Join us at our June virtual artist peer group, an opportunity to hear from two artists about their practice. Our peer groups provide the space for artists to share active ideas, projects and challenges, with peer support from audience participants. Each artist has approximately 35 mins to share works and receive feedback.
This month we have artists Naomi Even-Aberle and Amanda Kelleher sharing works and ideas. Want to share your work at a future group? Fill out our application form.
The event takes place over Zoom with a break in the middle.
About Naomi Even-Aberle
Naomi Even-Aberle engages in research and creates artwork inspired by the martial arts by using martial arts movement, philosophies, and culture to influence their creative process. Their research, writings, and artwork investigate the evolution of martial arts traditions, rituals, perspectives, and environments today. Naomi believes questioning social practices, how one inherits history and culture, and the physical state of the contemporary body/identity is paramount to understanding how the martial arts can be leveraged to prompt both personal and community health.
Battles Cries is a video collage project that documents the often unseen mental health battles that we experience and fight every day. The project will utilize documentary style video submissions from people around the world to link the martial arts concepts of battle ready, bravery, and strength with the raw physical, verbal, and emotional traumas that accompany depression, anxiety, fear, and self-image.
About Amanda Kelleher
Amanda Kelleher is an award winning theatre maker who makes silly shows about serious stuff.

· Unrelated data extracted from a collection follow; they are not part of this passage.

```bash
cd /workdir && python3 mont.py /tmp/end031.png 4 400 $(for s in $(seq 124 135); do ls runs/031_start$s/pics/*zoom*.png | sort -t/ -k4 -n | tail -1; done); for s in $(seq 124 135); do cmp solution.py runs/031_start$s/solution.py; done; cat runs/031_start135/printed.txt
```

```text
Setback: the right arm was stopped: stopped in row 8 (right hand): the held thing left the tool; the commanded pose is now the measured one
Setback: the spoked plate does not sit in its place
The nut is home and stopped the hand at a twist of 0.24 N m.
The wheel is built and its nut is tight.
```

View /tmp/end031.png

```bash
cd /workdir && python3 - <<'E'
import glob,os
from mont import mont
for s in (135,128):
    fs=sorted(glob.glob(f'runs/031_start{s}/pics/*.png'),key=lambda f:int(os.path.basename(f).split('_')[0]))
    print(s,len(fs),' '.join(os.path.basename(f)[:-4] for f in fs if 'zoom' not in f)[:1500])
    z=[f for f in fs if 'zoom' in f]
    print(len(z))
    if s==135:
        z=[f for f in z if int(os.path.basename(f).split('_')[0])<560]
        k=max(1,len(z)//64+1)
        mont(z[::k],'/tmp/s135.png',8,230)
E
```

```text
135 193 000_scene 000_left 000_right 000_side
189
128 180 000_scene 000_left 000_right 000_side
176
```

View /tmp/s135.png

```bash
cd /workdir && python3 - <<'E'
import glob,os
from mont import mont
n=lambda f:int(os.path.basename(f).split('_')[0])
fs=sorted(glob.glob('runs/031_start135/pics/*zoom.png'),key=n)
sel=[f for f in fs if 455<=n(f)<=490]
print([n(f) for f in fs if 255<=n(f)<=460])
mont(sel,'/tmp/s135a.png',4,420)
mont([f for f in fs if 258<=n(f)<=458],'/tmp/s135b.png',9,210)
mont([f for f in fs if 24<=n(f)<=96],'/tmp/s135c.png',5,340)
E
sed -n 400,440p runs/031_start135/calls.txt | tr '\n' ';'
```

She is currently preparing for her 4th tour of solo work with her new show, After That, a hopeful storytelling show that explores an imagined future post Climate Change for a families audience. She is also a specialist in running performing arts sessions for young people and adults with mental health issues.
Amanda says: “I am currently setting up a new charity, Good Mood Creative which will improve mental health and well-being through amazing performing arts projects. We will be doing this through delivery of projects and research through interdisciplinary collaboration with academic researchers.
My challenge is connecting successfully with academics in other fields such as mental health or neuroscience to turn these research plans into action.”